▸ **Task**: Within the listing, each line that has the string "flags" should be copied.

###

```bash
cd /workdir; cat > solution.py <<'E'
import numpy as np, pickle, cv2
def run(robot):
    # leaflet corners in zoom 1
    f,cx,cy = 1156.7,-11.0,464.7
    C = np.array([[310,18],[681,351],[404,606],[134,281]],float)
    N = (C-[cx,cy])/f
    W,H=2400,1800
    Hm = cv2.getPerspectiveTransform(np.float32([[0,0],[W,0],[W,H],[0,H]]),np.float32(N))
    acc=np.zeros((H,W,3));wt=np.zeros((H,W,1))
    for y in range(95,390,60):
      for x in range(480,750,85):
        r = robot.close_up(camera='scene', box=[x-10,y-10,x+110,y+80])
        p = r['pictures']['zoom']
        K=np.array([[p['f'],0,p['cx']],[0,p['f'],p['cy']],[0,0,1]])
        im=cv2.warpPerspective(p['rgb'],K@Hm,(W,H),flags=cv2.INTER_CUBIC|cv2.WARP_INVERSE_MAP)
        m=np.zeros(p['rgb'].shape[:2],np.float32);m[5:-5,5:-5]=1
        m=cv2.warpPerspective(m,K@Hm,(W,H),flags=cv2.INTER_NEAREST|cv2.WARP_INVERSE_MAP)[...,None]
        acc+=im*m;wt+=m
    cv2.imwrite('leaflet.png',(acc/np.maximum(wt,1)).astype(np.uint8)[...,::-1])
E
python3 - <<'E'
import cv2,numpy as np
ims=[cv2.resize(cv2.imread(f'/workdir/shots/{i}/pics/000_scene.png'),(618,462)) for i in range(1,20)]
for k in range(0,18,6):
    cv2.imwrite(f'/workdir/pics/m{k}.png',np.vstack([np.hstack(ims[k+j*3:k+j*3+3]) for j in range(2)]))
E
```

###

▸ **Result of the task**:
        im=cv2.warpPerspective(p['rgb'],K@Hm,(W,H),flags=cv2.INTER_CUBIC|cv2.WARP_INVERSE_MAP)
        m=cv2.warpPerspective(m,K@Hm,(W,H),flags=cv2.INTER_NEAREST|cv2.WARP_INVERSE_MAP)[...,None]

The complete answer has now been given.